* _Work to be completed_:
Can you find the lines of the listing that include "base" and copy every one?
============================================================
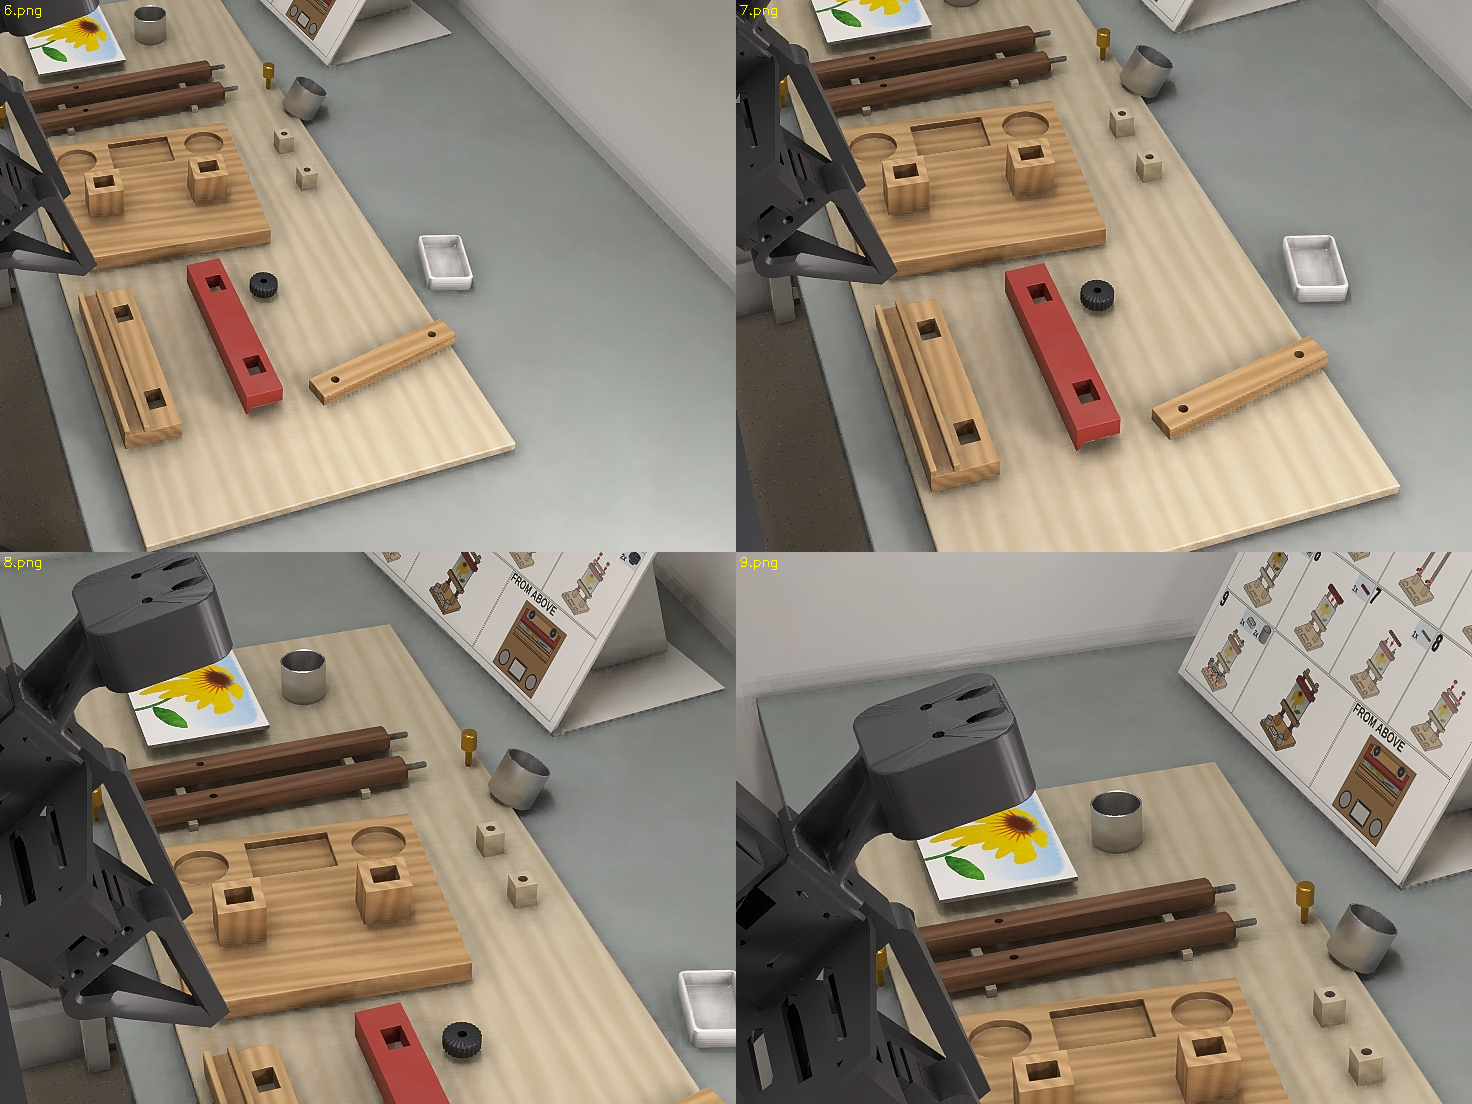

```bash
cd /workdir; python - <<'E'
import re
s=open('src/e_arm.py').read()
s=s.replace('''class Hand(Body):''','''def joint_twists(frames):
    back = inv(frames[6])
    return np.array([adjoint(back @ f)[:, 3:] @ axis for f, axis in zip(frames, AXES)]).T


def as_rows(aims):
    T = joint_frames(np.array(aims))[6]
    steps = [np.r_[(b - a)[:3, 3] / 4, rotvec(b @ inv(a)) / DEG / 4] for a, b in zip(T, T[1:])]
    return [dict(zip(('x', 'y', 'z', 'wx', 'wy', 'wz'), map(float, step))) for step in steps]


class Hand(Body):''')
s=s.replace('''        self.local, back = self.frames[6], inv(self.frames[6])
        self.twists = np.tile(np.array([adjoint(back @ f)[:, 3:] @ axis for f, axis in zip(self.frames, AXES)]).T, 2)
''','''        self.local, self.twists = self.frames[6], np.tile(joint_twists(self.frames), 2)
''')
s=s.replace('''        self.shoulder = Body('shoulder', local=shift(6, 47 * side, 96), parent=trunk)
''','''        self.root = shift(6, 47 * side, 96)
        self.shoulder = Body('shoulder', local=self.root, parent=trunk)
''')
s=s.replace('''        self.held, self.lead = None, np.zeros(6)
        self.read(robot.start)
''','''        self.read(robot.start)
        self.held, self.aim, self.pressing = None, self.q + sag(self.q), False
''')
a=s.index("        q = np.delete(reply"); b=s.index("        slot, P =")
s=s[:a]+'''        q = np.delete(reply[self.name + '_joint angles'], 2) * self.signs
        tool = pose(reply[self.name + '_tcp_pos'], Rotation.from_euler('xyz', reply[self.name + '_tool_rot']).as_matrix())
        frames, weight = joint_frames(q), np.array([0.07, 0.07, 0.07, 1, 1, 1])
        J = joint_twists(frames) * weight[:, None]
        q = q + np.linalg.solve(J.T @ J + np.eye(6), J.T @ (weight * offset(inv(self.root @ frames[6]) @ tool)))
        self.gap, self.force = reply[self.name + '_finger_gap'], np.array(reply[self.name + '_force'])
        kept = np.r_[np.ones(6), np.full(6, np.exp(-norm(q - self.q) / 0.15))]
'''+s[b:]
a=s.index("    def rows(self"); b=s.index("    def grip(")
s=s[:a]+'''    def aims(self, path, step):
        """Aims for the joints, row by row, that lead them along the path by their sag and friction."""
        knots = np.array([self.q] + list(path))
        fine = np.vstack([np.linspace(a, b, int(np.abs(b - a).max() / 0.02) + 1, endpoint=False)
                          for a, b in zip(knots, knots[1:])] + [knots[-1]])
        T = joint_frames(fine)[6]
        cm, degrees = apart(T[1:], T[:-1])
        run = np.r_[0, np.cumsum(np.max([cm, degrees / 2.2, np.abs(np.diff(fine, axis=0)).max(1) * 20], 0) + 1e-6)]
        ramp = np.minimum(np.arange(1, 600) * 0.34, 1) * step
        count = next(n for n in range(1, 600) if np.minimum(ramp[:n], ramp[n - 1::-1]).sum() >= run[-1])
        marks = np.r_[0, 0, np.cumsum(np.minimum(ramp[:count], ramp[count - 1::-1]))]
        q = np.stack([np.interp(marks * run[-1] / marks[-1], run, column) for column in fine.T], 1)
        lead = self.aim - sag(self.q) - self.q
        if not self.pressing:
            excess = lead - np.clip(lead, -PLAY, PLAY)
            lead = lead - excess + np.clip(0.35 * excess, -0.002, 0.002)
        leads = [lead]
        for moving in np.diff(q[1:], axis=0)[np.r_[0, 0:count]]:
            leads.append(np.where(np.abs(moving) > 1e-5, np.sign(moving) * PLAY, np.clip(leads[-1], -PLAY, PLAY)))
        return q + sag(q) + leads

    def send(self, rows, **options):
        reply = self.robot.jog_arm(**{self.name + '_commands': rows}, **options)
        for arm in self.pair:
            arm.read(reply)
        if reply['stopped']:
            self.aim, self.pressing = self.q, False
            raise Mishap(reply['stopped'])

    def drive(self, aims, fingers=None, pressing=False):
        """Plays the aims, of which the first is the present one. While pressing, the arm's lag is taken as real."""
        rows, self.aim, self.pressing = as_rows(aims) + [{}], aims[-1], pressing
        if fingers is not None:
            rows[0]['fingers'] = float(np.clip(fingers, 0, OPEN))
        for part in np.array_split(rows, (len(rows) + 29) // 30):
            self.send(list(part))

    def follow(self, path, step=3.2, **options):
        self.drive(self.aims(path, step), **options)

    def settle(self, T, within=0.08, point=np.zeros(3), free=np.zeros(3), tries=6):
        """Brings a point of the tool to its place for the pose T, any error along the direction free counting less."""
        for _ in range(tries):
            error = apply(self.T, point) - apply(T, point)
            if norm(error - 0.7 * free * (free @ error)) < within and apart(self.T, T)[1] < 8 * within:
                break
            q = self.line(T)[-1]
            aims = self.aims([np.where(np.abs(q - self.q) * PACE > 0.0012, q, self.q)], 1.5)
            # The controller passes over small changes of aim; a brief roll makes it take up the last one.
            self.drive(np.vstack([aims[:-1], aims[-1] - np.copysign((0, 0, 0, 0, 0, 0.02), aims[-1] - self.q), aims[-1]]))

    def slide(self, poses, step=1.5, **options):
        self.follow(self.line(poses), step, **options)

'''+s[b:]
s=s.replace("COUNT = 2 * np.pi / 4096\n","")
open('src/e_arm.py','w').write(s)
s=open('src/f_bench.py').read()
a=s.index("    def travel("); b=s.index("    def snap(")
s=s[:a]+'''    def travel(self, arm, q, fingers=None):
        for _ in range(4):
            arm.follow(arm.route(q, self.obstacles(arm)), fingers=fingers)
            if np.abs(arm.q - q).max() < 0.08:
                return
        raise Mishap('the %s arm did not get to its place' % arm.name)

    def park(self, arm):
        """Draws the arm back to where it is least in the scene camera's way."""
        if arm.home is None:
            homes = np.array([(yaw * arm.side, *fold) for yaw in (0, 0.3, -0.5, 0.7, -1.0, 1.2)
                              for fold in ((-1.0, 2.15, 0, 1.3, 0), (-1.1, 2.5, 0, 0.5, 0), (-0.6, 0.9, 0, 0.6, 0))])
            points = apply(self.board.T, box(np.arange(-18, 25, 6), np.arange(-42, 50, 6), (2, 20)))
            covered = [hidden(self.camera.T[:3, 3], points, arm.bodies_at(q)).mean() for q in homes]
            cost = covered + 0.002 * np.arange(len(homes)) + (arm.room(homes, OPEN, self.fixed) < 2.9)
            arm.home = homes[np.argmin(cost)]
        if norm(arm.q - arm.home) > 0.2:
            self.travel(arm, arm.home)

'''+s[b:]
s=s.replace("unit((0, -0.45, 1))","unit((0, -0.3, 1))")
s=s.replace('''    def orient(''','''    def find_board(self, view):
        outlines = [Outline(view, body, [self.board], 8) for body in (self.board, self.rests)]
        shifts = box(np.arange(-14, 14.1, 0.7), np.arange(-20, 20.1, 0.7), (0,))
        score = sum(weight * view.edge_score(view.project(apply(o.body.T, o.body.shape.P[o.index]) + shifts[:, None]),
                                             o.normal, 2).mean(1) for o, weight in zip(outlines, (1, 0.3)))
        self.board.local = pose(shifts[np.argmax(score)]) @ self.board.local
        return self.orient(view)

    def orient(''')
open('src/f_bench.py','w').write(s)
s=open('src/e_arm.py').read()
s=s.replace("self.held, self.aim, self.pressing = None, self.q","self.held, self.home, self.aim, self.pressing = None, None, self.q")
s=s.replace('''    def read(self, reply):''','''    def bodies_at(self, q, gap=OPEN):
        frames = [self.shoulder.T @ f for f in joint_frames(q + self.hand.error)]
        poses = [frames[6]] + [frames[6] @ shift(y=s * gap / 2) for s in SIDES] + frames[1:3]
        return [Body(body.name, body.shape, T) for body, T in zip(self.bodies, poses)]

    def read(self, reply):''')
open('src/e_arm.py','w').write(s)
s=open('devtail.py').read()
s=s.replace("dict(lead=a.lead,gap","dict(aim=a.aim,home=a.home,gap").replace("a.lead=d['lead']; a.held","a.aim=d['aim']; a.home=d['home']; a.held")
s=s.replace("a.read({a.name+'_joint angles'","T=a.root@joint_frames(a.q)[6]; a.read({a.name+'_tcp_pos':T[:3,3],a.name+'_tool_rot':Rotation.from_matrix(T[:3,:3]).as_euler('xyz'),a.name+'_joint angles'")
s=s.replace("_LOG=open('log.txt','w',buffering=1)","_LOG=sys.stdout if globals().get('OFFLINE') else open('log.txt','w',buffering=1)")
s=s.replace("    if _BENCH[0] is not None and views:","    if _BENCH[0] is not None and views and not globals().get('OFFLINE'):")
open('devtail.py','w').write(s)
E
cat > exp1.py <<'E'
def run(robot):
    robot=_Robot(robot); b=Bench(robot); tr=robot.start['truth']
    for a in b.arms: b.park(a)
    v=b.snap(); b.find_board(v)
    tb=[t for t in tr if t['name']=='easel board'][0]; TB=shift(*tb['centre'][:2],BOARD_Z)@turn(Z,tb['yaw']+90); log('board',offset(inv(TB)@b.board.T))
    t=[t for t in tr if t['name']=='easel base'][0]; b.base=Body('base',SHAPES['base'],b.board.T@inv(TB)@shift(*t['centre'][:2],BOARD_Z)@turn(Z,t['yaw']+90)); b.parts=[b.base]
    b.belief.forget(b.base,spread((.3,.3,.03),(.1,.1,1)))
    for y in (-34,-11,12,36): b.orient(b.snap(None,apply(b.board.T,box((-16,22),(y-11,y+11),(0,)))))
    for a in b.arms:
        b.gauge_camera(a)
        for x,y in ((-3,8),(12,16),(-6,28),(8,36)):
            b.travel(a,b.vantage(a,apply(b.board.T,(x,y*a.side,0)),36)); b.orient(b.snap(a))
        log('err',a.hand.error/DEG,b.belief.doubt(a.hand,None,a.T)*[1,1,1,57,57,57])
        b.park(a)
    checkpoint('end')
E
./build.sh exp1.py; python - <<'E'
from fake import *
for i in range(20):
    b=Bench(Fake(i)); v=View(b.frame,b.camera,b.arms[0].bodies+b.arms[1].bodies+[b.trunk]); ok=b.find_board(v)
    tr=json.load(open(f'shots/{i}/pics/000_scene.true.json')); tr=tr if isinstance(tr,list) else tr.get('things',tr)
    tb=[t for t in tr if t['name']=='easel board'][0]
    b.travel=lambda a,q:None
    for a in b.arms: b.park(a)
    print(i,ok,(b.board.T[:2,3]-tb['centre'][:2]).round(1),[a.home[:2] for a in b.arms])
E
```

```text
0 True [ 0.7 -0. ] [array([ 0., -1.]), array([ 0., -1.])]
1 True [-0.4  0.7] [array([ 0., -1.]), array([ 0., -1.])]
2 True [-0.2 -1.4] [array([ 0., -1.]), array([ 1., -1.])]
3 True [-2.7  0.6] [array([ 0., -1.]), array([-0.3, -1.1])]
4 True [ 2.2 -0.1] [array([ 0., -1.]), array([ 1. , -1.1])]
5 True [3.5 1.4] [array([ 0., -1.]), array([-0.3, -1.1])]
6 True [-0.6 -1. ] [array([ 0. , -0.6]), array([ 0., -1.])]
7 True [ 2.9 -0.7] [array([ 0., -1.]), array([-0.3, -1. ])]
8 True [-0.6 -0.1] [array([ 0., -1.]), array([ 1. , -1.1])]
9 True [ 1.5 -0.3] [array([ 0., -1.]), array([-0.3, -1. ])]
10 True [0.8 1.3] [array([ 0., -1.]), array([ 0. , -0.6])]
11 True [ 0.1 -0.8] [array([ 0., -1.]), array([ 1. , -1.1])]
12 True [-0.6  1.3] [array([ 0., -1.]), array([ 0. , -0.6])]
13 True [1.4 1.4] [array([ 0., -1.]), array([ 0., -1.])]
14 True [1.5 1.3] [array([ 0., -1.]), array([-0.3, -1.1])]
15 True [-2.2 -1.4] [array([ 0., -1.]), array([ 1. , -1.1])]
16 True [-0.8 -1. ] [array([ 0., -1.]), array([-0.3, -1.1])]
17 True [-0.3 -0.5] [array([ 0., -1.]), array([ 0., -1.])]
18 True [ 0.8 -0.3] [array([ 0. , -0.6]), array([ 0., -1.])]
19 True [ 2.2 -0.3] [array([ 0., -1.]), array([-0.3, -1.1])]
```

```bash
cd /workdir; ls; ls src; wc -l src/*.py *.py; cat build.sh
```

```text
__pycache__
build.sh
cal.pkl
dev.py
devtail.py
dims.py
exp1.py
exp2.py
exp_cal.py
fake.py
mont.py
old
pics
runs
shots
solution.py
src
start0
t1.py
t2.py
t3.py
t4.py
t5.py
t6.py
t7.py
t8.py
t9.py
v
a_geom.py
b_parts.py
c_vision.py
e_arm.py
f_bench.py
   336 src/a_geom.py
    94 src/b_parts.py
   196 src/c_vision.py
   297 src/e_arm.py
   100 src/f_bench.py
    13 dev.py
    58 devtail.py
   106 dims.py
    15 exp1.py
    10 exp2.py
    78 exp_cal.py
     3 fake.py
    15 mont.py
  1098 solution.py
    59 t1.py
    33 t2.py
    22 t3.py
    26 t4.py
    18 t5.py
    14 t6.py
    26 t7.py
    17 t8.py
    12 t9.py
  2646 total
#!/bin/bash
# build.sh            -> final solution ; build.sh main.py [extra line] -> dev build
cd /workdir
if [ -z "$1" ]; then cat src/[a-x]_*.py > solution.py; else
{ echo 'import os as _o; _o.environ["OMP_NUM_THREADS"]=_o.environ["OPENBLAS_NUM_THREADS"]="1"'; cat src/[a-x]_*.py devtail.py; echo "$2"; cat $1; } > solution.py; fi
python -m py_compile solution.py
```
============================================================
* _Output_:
    t=[t for t in tr if t['name']=='easel base'][0]; b.base=Body('base',SHAPES['base'],b.board.T@inv(TB)@shift(*t['centre'][:2],BOARD_Z)@turn(Z,t['yaw']+90)); b.parts=[b.base]
    b.belief.forget(b.base,spread((.3,.3,.03),(.1,.1,1)))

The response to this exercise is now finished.